All’ergastolo ostastivo si laurea con 110 e lode
Rìgano, condanna per mafia e omicidio: «Faccio anche cose buone»
Si sentiva impacciato in quel completo blu con cravatta che non usa mai. Filippo Rìgano, 62 anni, da 27 in carcere, si è presentato mercoledì in commissione di laurea al teatro di Rebibbia, i capelli bianchi e il vestito migliore. Il suo relatore Giovanni Guzzetta, docente di Diritto pubblico a Tor Vergata, gli ha chiesto il perché della sua tesi sull’ergastolo ostativo. «Perché sono un ergastolano ma, anche se non mi crederete, sono libero».
Ergastolo ostativo significa fine pena mai: niente permessi premio, condizionale, semilibertà. A meno che il detenuto non collabori; una norma bocciata come incostituzionale proprio nel giorno della laurea di Rìgano. «La mancata collaborazione con la giustizia – per la Consulta – non impedisce i permessi premio, purché ci siano elementi che escludono collegamenti con la criminalità». A sollevare il caso sono stati due ergastolani per mafia. Come Rìgano: siciliano di Acireale, entrato in carcere a 35 anni. Associazione mafiosa, il pizzo ai commercianti, due omicidi da uomo del clan Santapaola, le vittime uccise a colpi di pistola nel 1985 e nel 1993. Rìgano organizza i delitti ma non è lui a sparare.

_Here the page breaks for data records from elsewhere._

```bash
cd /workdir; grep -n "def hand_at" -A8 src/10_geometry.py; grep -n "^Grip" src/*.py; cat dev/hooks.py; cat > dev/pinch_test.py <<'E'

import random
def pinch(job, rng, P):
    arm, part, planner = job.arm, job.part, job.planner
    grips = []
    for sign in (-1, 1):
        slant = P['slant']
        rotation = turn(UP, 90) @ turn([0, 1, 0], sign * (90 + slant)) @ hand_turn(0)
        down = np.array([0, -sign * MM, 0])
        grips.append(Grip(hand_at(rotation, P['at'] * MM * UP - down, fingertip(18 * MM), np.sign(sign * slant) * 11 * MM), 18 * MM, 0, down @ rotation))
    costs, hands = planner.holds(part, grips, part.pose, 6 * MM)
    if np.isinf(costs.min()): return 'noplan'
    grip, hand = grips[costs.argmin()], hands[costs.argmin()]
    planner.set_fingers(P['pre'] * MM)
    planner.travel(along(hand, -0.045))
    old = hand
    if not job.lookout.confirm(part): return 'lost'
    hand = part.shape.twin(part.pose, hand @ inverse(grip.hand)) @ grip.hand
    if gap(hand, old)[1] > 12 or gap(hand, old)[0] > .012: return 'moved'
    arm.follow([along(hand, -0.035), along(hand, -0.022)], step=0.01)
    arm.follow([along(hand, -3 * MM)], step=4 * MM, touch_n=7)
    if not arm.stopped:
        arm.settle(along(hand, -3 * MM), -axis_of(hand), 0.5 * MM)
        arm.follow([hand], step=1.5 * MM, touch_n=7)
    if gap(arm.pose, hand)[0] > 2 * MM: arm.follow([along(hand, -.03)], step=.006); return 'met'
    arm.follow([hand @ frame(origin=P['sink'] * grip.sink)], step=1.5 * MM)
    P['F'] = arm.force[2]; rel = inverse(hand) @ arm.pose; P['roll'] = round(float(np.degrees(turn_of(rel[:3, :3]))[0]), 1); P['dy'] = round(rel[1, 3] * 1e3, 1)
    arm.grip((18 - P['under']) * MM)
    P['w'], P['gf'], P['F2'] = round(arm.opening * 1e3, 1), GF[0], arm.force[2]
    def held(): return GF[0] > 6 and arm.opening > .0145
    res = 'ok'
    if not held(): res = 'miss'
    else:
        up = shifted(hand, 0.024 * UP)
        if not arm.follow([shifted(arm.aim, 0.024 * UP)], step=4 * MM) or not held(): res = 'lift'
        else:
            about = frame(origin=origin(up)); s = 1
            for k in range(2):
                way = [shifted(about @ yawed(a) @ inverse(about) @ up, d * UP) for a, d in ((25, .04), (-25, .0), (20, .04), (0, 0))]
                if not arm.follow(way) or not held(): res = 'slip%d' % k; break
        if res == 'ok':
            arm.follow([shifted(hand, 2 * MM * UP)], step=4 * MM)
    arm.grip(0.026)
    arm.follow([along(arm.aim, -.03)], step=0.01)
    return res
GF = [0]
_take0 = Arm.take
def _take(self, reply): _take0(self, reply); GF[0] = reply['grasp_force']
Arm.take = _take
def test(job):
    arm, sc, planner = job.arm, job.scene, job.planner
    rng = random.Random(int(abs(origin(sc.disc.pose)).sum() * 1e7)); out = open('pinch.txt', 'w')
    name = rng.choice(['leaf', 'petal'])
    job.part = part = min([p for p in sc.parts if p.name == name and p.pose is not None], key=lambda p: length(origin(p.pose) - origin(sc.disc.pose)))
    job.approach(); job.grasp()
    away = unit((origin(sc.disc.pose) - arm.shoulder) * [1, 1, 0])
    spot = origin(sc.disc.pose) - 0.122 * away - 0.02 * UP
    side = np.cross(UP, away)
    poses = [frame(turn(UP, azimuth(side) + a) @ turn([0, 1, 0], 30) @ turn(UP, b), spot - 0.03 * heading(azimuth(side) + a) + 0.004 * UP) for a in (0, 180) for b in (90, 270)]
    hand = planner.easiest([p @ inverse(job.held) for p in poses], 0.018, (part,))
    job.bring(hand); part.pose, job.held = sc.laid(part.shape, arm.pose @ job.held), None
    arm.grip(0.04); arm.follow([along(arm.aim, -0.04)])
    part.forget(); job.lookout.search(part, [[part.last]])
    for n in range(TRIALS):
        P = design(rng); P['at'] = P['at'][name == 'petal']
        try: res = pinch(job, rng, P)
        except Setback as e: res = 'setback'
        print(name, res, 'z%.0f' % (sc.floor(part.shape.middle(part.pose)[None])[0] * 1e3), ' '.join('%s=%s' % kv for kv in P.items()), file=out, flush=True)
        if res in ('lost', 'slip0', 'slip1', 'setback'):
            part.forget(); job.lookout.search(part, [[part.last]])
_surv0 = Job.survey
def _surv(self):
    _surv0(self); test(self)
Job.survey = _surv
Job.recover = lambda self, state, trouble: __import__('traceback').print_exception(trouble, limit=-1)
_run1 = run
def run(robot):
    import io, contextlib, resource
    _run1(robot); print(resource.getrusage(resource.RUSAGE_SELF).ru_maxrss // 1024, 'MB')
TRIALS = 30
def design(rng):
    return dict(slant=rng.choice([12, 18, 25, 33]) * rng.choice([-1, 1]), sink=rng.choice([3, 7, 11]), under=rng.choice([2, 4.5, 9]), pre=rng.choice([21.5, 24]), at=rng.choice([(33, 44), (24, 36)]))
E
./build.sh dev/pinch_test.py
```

Dopo 27 anni in cella - unica uscita l’anno scorso, per assistere la madre malata - il neo-dottore scrive di sentirsi un «figliol prodigo»: ha sbagliato, ma con quegli errori fa i conti da 9.855 giorni. E «per ogni giorno si butta il sangue» in questo «surrogato della pena di morte» che per lui è l’ergastolo. «Evocare l’inferno non è esagerato», scrive: Una pena eterna non può essere che disumana». Ha avuto 851 milioni di secondi per pensare al suicidio, ma non l’ha fatto: «Il perché è nella mia speranza che, anche se tardi, l’Italia si conformi alla Costituzione». A quell’articolo 27 che prevede pene umane e rieducative.
Pagare è logico e ovvio, riconosce, ma non vuole pagare due volte, forzandosi a una collaborazione che «in certi contesti equivale a mettere a rischio la vita propria e dei propri cari». Vent’anni a ricostruirsi «per dimostrare che ero in grado di fare delle cose buone». A Rebibbia studia, fa il manovale, frequenta i laboratori di «Nessuno tocchi Caino» e il teatro: recita sullo stesso palco dove si è laureato. A brindare con lui moglie e figlie, i compagni dell’Alta sicurezza, il Partito radicale, la sua tutor Marta Mengozzi e i colleghi che lo hanno seguito. Il garante dei detenuti del Lazio Stefano Anastasìa si congratula: «Aveva solo la seconda elementare». Ora è dottore in Legge con 110 e lode. E da mercoledì, dopo la decisione della Corte Costituzionale, può sperare che, forse, non morirà dentro il carcere.